R.G.: A ideia surgiu em 2009 quando eu e meu amigo, e produtor artístico Pablo Marques, decidimos abordar de forma mais intimista as histórias e rimas tratadas com um outro olhar, mais próximo e poético. 

A gente conhecia vários artistas mais próximos e partimos para realizar uma experiência em documentar com a forma com que víamos tudo isso. Assim como nos bastidores de forma solta, leve e descontraída.

Claro, com a força que o rap traz em suas mensagens, mas desvendando um pouco mais próximo o universo. Daí partirmos para acompanhar de perto em uma linguagem com jogo de câmeras que acompanhassem lado a lado esses mc’s. Fazendo com que o espectador se sinta lado a lado com eles, num role cotidiano.

Eram inicialmente poucos artistas, mas a vontade foi crescendo de cada vez ter mais histórias e estilos diversos. E e vários nomes foram topando contribuir. É incrível hoje olhar pra trás e ver mais de 50 rappers juntos nessa.

#3 – Quais são suas principais referências no cinema?

R.G.: Curto muito documentários. Minhas maiores referências são o Asif Kapadia (Amy, Senna, Ronaldo), Petra Costa e o João Wainer “Pixo”. Fora isso sou fã dos dois Spike’s ; Spike Lee e Spike Jonze.

#4 – Quais foram os desafios na hora de editar o documentário? Vocês encontraram muito material de arquivo?

R.G.: Imaginem gravar 10 anos e resolver editar tudo isso? rs

Pra ter uma idéia tive que desligar o telefone por dois meses e me isolei em Santa Catarina para chegar num primeiro corte de 8 horas de material “possível”. É muita coisa!
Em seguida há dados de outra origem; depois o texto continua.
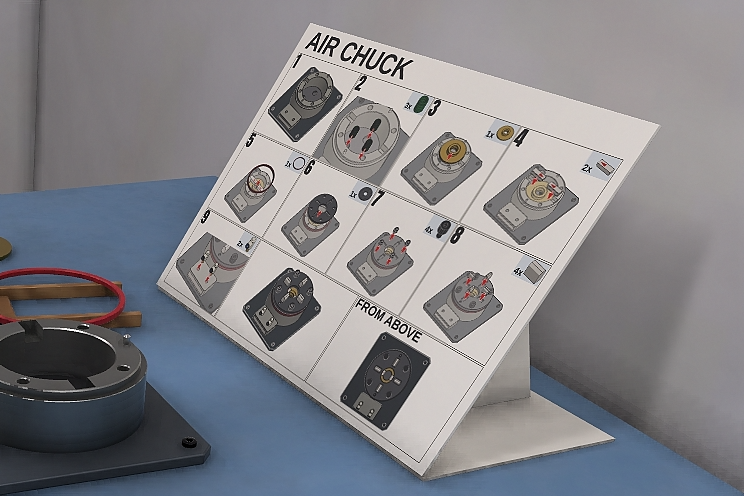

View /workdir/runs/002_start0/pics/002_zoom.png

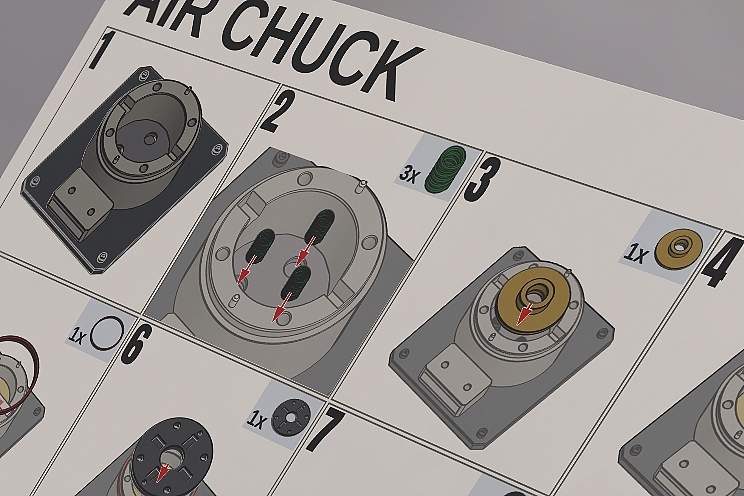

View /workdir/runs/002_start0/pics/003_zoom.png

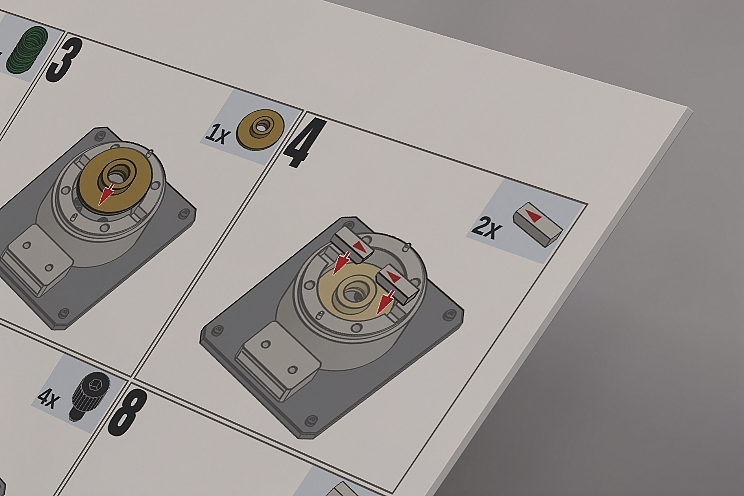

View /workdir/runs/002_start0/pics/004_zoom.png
Chegamos em 84 minutos algo confortável de assistir e quem quiser continuar acompanhando eu devo soltar muita coisa inédita e exclusiva no IGTV @HistoriaseRimas, pois sobrou muita coisa legal e artistas diversos nacionais e gringos.

#5 – Histórias e Rimas foi gravado entre 2009 e 2019. Como foi a experiência de trabalhar por tanto tempo neste projeto?

R.G.: Como não tive apoio ou patrocínio, precisei trabalhar duro. Sou diretor de realities, séries televisivas, shows e videoclipes, mas nessa década sempre reservava tempo e organizava flights para gravação do filme. Não podia deixar a peteca cair, havia expectativa dos artistas que toparam e eu sempre prometi que iria concluir esse sonho. Mas quando a grana apertava eu pausava o filme para correr atrás do pão de cada dia. Deixei rolar e fomos até o fim com isso. 

#6 – Num contexto em que o rap é visto como algo criminoso e marginalizado, como você vê a importância do rap como instrumento social na sociedade?

R.G.: O rap e as rimas foram a luz pra muito jovem de periferia. Não apenas como arte, mas como instrumento social. A caneta e a aptidão para escrever o que eles vivem ou acreditam foi a arma que escolheram para lutar.

Sim uma arma que amedronta, que ensina, que protege, que consola e que muitas vezes choca!